The LA River: Past, Present & Future

 

The Los Angeles River - or Paayme Paxaayt to indigenous peoples - was once the centerpiece of a flourishing Los Angeles region. When Spanish colonizers initially encountered the landscape, they described it as a riot of wildflowers, wild grapes, sage, rose bushes, and sycamore trees.  In 1781, the great beauty and bounty of the Los Angeles River inspired the city’s founding on its banks.

In the 1930’s, the city of Los Angeles had rapidly expanded into the areas of the river which were known to be prone to flooding.  The conflict between the city’s heedless development and the river’s unpredictable nature, led the region’s leaders to partner with the U.S. Army Corps of Engineers to confine all the river’s waterways with cement encasing, fixing its course within a concrete straitjacket and defining a new standard for water management in the region for generations to come.  

Contrary to popular belief, Los Angeles is not a desert.  Angelenos live in a mediterranean climate with seasonal rainfalls concentrated between October and March.  The region’s average annual rainfall amounts to approximately 12” a year near the coast and 15” around downtown Los Angeles.
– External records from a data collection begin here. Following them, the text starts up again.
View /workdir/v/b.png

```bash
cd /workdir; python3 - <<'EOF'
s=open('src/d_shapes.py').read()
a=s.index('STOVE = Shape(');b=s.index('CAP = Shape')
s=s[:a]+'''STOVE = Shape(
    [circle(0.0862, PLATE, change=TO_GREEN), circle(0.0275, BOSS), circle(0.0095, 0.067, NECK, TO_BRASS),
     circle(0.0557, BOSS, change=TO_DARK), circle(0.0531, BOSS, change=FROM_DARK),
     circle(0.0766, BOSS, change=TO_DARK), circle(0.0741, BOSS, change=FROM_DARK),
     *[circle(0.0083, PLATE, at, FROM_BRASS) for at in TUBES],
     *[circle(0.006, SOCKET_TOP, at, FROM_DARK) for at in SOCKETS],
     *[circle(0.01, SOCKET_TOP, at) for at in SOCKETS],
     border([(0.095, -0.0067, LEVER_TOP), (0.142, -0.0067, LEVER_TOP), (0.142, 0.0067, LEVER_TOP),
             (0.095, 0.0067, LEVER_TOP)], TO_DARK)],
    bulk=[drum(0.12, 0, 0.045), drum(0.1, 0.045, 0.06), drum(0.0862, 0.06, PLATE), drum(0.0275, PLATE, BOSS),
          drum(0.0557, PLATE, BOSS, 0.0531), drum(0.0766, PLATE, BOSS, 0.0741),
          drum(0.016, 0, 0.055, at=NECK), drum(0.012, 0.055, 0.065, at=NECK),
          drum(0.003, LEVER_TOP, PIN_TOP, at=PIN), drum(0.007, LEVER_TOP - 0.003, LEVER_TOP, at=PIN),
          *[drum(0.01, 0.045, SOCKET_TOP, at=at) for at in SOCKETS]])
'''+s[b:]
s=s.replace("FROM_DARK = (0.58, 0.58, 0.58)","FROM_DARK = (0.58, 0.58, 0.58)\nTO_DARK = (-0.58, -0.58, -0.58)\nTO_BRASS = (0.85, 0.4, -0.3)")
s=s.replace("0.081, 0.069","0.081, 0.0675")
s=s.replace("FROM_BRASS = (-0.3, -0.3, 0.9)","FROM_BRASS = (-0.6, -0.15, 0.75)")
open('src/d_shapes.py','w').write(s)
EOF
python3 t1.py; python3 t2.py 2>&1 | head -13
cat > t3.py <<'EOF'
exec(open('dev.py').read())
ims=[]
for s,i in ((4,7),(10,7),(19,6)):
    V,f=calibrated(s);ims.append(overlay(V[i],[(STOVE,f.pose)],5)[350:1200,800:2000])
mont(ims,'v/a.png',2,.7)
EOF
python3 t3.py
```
In the mountains of the region, rainfall ranges from 35” to 52” each year.  Historically, more than 80% of the region’s rainfall was infiltrated to local groundwater basins.

In an average year, now approximately 600,000 acre-feet (196 billion gallons) of precious rainwater is channeled to the ocean.  This is comparable to the amount the Los Angeles Basin imports from Northern California and the Sierras—approximately 750,000 acre-feet (244 billion gallons).  Los Angeles may have enough water with better land management and conservation, but not enough to waste.

I lived my Tom Sawyer youth on the Los Angeles River [...] before the ‘big paving extravaganza.’ [...] We slept overnight in the river bed most of the summers [in the] dry, clean white sand.
— Gene Lippert

Living rivers and healthy watersheds provide profound benefits to the cities they nurture.  They provide water supplies, filter out water and air pollutants, move sand to ocean beaches building coastlines, provide critical habitat, sequester carbon and other greenhouse gasses, regulate floodwaters, and create cooling oases for relaxation and recreation.  We have an imperative to prioritize the health of the LA River and its contributing watershed over business as usual, and to make the complex decisions necessary to take regenerative actions that will provide for generations to come.

With vision and long-term perspective, we can start to take action now so that communities are not more adversely effected.  Comprehensive engagement, conversations, plans, and programs can advance an equitable future, and a regenerative Los Angeles.  We can provide support for communities to shift organically over generations instead of as mandates following terrible disaster.  If we develop and retrofit land to capture water we can reduce the intensity of flood waters, and peel back concrete to enable all of the essential functions healthy rivers and soil provide. 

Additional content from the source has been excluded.